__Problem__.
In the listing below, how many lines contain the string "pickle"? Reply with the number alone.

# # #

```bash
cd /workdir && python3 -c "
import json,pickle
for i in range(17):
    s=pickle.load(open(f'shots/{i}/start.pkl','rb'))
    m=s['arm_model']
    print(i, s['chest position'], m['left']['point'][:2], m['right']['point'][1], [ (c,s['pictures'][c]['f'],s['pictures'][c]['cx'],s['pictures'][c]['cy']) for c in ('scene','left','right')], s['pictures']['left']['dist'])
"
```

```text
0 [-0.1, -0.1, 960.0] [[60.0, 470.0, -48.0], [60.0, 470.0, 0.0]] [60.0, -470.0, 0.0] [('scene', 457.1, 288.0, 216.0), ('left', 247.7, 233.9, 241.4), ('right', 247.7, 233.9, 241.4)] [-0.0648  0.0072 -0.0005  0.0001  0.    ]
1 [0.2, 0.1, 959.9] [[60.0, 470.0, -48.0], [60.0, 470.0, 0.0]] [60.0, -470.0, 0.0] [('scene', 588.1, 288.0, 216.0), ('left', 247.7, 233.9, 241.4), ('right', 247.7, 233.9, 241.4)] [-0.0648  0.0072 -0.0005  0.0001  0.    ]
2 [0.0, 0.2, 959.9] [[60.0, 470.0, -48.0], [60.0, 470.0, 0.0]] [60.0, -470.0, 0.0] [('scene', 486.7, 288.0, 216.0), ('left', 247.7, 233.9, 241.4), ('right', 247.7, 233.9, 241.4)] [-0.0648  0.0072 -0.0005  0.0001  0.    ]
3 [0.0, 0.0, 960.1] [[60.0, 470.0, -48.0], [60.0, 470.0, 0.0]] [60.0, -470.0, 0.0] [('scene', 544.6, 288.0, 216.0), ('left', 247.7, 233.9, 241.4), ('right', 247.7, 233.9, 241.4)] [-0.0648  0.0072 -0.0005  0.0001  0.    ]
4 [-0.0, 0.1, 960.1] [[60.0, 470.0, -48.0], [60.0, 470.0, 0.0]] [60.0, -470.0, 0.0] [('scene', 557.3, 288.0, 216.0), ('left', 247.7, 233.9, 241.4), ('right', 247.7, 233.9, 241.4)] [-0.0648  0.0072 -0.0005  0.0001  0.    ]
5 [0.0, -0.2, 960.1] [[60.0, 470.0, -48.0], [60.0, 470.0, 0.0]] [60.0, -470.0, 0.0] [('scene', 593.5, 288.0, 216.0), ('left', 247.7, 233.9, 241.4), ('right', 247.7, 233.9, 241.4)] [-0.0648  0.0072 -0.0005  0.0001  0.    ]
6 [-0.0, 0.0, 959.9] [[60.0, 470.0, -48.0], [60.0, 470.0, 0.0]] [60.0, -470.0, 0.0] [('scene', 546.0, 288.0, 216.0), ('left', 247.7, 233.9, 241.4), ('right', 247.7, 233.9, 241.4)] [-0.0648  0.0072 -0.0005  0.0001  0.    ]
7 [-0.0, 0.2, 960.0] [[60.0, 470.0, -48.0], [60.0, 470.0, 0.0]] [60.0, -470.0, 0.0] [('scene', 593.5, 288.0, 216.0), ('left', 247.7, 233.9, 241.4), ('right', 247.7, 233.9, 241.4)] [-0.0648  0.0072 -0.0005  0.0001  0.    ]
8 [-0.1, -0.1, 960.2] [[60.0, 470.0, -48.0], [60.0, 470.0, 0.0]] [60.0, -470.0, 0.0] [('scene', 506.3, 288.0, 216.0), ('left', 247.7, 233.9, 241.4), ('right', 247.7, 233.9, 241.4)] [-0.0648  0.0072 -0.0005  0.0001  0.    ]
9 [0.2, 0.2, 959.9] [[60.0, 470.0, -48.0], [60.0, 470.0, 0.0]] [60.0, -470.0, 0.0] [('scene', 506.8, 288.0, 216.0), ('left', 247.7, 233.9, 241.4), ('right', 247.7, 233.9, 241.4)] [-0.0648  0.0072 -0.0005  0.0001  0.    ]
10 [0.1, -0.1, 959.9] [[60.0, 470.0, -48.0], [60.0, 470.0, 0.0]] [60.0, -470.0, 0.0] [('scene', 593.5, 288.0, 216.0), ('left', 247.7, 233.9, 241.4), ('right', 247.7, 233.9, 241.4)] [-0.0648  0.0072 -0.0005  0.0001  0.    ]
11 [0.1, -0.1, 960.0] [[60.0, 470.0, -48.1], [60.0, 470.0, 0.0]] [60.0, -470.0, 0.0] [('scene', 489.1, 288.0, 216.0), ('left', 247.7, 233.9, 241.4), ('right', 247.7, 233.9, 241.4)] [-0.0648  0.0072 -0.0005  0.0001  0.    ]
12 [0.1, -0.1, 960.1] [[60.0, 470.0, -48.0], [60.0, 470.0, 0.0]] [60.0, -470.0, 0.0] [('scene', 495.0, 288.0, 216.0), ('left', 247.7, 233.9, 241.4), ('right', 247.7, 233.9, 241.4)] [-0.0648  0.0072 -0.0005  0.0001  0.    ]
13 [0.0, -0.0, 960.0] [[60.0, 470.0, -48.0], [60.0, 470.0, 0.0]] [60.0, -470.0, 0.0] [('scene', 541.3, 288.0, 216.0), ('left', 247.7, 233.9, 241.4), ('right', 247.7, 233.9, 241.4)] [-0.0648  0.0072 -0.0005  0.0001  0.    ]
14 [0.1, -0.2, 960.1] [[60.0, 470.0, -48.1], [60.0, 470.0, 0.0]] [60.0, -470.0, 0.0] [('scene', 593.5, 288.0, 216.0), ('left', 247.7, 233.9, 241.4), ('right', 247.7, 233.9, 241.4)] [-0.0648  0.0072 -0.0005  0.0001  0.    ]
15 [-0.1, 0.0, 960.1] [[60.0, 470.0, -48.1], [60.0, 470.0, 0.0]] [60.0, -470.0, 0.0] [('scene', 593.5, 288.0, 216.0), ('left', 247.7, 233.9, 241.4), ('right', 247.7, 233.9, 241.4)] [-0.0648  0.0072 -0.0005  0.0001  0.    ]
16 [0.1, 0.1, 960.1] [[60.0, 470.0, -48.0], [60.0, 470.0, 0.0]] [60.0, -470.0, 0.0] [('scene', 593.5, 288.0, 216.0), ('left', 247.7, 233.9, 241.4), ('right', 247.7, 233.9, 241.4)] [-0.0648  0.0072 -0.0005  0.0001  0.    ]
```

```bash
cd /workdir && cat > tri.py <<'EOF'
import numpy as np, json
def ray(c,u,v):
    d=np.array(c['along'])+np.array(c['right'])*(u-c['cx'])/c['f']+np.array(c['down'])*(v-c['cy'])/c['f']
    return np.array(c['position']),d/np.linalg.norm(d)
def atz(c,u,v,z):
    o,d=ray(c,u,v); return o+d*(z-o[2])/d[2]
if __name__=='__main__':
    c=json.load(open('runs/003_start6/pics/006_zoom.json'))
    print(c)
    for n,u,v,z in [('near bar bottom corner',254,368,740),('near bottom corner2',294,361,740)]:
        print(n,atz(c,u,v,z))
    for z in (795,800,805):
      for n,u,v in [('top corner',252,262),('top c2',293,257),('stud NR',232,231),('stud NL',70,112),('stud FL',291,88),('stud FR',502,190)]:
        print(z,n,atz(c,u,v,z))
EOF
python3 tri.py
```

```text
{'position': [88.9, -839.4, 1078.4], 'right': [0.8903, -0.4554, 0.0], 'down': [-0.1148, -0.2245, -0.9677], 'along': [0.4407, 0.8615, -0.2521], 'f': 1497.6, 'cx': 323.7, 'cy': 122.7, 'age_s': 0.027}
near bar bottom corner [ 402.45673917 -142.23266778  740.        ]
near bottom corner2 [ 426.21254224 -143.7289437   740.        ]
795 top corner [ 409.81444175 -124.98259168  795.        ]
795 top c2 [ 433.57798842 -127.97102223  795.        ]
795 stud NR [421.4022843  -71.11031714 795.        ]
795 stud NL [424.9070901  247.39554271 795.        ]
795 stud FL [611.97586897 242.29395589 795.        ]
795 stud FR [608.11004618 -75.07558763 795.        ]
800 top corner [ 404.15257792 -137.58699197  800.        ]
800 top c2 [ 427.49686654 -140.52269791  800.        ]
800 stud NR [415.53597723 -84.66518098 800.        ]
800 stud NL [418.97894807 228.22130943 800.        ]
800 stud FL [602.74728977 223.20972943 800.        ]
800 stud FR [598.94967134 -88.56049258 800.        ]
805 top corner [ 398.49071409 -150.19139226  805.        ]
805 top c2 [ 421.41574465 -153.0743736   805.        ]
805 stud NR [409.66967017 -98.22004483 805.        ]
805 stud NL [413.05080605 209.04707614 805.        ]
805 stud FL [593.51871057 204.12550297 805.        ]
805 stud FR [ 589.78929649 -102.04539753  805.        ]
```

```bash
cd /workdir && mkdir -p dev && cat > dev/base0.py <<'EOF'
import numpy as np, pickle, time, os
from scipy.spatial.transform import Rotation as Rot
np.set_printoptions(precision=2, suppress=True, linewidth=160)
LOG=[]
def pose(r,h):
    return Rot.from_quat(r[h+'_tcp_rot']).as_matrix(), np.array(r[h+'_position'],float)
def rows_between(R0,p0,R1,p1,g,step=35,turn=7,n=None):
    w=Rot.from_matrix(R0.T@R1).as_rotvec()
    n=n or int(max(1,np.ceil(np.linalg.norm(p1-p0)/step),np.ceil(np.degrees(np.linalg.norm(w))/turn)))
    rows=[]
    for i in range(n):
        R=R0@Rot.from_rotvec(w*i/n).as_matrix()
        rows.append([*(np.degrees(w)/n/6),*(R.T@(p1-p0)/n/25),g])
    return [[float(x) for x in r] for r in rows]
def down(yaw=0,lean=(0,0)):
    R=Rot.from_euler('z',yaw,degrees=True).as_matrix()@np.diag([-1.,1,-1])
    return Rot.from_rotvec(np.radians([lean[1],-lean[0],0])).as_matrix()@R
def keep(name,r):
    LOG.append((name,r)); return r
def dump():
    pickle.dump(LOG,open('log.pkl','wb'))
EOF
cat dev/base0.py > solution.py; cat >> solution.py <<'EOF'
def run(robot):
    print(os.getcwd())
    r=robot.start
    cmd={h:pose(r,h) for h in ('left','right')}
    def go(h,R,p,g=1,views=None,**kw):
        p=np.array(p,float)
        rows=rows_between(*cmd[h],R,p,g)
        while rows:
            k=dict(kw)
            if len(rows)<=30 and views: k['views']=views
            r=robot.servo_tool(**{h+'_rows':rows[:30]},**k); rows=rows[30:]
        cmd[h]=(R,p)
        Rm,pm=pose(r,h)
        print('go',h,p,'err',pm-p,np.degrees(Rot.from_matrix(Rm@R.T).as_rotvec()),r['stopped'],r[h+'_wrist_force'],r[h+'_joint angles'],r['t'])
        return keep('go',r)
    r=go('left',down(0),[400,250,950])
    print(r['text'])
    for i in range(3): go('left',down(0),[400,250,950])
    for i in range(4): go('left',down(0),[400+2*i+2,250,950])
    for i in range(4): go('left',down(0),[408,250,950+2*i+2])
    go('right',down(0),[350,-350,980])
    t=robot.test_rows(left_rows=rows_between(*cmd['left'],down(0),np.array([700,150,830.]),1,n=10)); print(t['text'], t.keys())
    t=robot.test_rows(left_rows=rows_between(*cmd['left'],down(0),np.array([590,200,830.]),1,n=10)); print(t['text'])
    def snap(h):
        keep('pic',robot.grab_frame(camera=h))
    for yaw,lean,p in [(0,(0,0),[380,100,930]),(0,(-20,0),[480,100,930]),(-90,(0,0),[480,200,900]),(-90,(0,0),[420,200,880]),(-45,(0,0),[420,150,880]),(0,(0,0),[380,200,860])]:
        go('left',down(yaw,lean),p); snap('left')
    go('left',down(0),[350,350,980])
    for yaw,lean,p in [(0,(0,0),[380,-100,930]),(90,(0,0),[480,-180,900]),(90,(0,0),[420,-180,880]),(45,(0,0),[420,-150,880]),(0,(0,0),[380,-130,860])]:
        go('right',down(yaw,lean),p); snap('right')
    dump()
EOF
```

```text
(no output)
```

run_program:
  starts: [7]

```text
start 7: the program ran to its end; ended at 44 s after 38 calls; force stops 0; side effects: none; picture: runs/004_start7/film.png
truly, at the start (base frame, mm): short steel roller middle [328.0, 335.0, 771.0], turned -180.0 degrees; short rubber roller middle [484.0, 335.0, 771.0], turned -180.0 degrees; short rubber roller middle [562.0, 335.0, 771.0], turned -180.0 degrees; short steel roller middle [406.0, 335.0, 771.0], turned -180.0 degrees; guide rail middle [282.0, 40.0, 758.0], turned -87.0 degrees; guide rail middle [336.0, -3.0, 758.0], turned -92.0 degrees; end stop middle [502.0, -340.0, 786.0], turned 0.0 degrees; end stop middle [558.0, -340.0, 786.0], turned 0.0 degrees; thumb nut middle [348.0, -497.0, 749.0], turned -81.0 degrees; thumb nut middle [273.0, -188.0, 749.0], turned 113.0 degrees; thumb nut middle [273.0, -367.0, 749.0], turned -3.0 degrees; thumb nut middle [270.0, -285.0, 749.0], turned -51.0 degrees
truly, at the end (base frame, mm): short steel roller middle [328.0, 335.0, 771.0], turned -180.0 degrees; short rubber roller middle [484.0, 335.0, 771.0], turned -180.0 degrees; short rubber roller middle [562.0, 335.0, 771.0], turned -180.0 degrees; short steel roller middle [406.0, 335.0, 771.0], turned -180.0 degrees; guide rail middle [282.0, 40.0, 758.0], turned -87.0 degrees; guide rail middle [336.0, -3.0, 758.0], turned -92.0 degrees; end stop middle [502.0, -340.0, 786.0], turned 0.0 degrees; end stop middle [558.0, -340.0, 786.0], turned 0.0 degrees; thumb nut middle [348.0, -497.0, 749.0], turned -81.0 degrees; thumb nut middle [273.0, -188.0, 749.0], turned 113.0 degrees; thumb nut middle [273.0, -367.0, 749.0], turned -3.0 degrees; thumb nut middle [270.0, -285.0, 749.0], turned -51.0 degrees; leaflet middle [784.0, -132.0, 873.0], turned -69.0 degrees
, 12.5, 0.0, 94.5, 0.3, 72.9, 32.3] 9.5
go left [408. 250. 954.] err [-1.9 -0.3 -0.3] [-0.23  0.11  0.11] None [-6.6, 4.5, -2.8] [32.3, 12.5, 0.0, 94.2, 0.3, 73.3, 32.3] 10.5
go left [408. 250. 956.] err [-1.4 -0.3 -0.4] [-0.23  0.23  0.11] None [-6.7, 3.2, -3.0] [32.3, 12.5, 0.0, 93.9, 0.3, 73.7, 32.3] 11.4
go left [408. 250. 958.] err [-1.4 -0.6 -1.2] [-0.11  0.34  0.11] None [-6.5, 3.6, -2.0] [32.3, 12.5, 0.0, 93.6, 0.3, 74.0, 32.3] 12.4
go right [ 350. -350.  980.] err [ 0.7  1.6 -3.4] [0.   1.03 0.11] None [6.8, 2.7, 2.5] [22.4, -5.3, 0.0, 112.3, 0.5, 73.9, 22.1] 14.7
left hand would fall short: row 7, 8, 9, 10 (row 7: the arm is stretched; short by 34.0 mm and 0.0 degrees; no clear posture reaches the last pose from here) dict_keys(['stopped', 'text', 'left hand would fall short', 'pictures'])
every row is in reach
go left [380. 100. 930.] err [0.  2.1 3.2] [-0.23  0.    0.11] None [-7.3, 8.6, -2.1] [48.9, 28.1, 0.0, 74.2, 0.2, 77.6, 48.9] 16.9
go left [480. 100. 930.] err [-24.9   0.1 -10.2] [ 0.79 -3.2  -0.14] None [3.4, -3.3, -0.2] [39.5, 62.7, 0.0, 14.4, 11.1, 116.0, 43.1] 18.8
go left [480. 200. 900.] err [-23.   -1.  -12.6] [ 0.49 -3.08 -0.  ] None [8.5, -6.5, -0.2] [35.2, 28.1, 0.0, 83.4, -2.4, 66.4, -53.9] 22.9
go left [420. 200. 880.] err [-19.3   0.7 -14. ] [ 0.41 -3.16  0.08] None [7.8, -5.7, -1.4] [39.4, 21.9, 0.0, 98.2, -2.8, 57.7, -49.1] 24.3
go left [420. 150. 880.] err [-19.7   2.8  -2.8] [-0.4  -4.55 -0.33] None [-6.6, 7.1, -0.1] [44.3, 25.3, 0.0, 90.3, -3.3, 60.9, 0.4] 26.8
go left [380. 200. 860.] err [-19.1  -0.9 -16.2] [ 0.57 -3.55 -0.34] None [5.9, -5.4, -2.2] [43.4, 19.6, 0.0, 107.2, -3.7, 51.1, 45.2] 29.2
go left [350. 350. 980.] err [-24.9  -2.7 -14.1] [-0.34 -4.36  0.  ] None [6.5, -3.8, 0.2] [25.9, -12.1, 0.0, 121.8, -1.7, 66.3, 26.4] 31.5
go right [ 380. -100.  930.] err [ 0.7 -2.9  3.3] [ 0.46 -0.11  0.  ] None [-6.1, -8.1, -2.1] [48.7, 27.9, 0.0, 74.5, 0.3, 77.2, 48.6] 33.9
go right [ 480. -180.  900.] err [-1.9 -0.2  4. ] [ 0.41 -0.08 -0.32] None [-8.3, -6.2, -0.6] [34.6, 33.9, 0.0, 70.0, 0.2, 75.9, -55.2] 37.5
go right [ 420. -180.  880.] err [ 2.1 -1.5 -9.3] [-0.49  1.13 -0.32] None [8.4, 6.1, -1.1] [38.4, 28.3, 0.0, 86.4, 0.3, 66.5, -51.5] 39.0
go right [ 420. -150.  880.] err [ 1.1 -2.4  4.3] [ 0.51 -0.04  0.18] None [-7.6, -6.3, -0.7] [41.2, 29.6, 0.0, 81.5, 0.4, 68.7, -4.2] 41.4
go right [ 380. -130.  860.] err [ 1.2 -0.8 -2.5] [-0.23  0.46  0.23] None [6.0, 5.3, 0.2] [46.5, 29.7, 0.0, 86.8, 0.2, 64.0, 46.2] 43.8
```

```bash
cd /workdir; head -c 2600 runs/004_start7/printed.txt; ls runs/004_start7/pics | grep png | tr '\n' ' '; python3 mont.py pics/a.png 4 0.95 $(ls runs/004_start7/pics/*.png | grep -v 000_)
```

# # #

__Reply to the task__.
4